À cette époque, on pense que le développement de l’enfant est avant tout une affaire biologique. En gros, on attend que le cerveau soit « prêt » pour apprendre. Vygotsky arrive et dit : non, c’est l’inverse. Pour lui, c’est l’apprentissage qui provoque le développement. Il résume cette idée dans une phrase devenue célèbre : « Ce que l’enfant sait faire aujourd’hui en collaboration, il saura le faire seul demain. »
Autrement dit, la pensée ne naît pas toute seule dans notre tête. Elle naît d’abord entre nous. Dans le langage, dans l’échange, dans l’interaction. Ce que nous faisons ensemble devient, petit à petit, quelque chose que nous pouvons faire seuls.
C’est là qu’intervient un concept central du socio-constructivisme : la zone proximale de développement, la fameuse ZPD. Imaginez un espace très précis. D’un côté, il y a tout ce que l’apprenant sait déjà faire seul. Si on reste là, il s’ennuie. De l’autre côté, il y a ce qui est beaucoup trop difficile. Là, il se bloque. Et entre les deux, il y a cette zone intermédiaire, cette zone magique, où l’apprenant ne peut pas encore réussir seul, mais où il réussit avec un peu d’aide. C’est exactement là que l’apprentissage se produit.
Ni trop facile, ni trop dur. Juste assez de difficulté pour stimuler, et juste assez de soutien pour ne pas décourager. Et au fond, notre métier, c’est ça : repérer cette zone, la viser, l’ajuster en permanence. Être, en quelque sorte, des chasseurs de ZPD.
Un peu plus tard, un autre chercheur va enrichir cette idée : Jerome Bruner, que l’on a déjà rencontré dans les épisodes consacrés au cognitivisme et au constructivisme. Lui introduit une métaphore très parlante : l’étayage. Imaginez un échafaudage sur un chantier. Il est indispensable pendant la construction, mais une fois que le bâtiment tient debout, on le retire. En classe, c’est pareil. Le rôle de l’enseignant, ce n’est pas de faire à la place de l’élève, mais de rendre l’action possible, puis de s’effacer progressivement.
C’est là que le socio-constructivisme se distingue du constructivisme de Jean Piaget. Chez Piaget, l’enfant est un petit scientifique solitaire, qui découvre le monde par lui-même. Chez Vygotsky, l’enfant est un explorateur social. Il apprend avec les autres, grâce aux autres. Les deux approches ne s’opposent pas, mais le socio-constructivisme met clairement l’accent sur le collectif.
Et cette idée que l’on apprend mieux ensemble, en faisant, en parlant, en coopérant… elle ne vient pas seulement des laboratoires de psychologie.
En France aussi, elle a pris corps dans les classes, très concrètement, grâce à un enseignant : Célestin Freinet.
Freinet, ce n’est pas un théoricien enfermé dans une université. C’est un instituteur de terrain, dans les années 1920, qui se pose une question très simple :
Comment faire pour que les élèves apprennent vraiment, et pas seulement pour réciter ?

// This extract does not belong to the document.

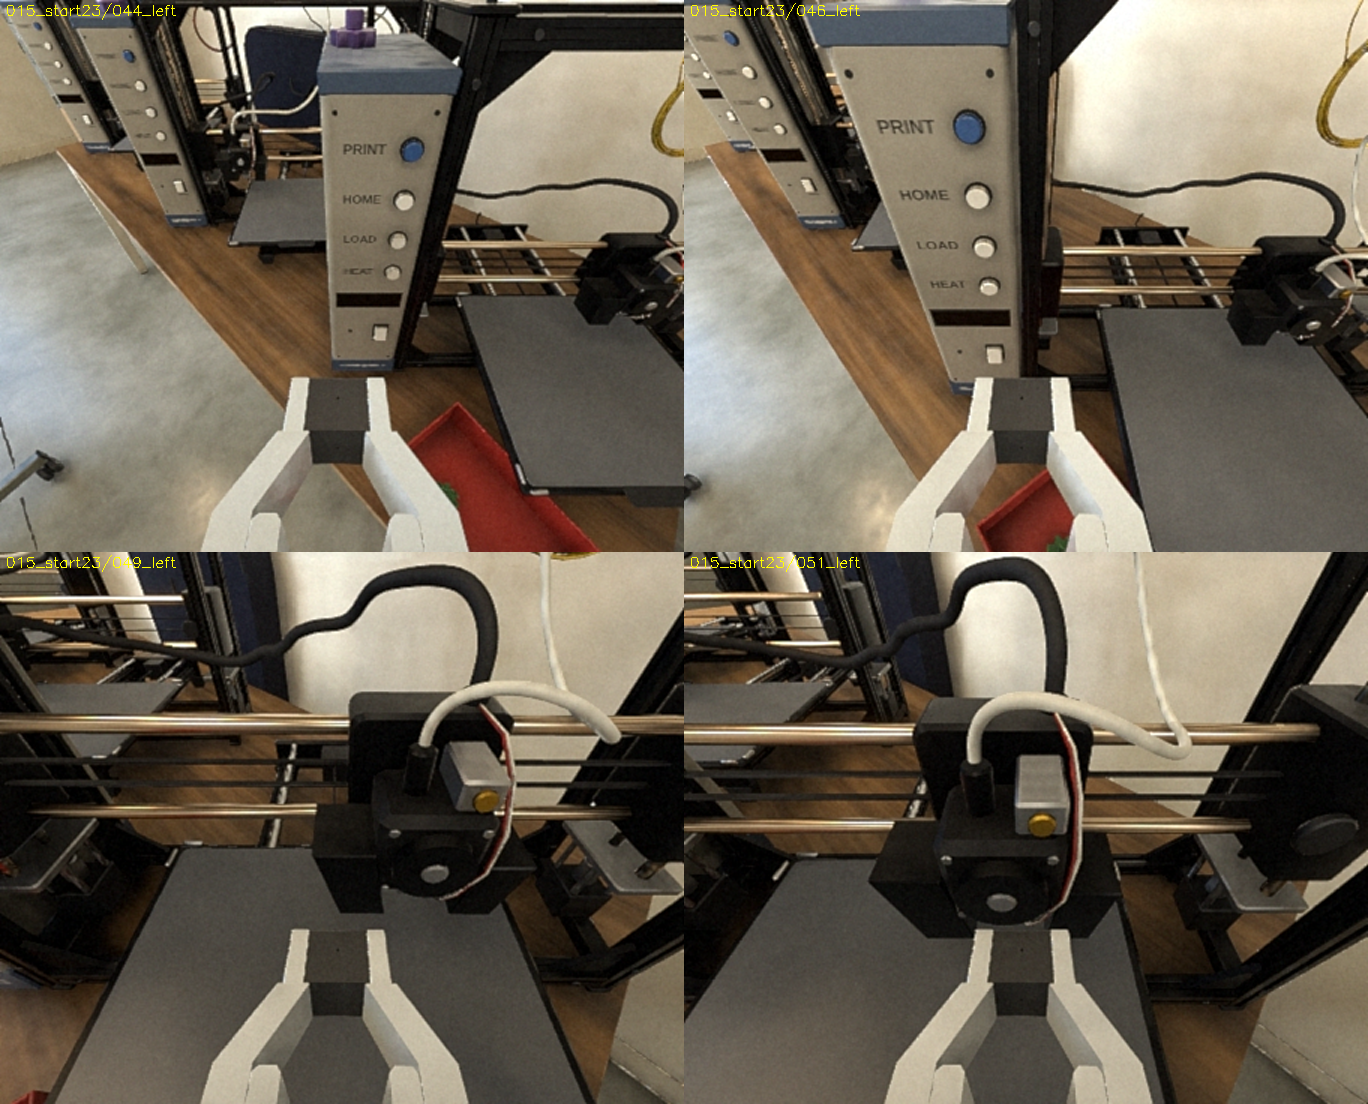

Sa réponse est radicale pour l’époque : il faut sortir d’une école où l’élève écoute passivement, et entrer dans une école où l’on fait, où l’on produit, où l’on travaille ensemble.
Dans les classes Freinet, on écrit de vrais textes. On imprime un journal. On correspond avec d’autres classes. On discute, on débat, on coopère.
Autrement dit, les élèves construisent leurs savoirs dans l’action collective.
Le langage n’est pas un exercice artificiel : il sert à raconter, à expliquer, à convaincre, à communiquer avec de vrais destinataires.
Et quand on y pense, c’est profondément socio-constructiviste.
Les élèves apprennent parce qu’ils ont quelque chose à dire, parce qu’ils ont besoin des autres,
parce que le groupe devient un moteur.
Freinet parlait déjà de coopération, d’entraide, de tâtonnement expérimental.
Ce que Vygotsky théorisait, Freinet le mettait en pratique, jour après jour, dans sa classe.
Et pour nous, enseignants de FLE, c’est une source d’inspiration énorme.
Car quand on fait écrire un texte collectif, quand on met en place un projet commun, quand on donne un vrai but communicatif aux apprenants, on s’inscrit directement dans cet héritage-là.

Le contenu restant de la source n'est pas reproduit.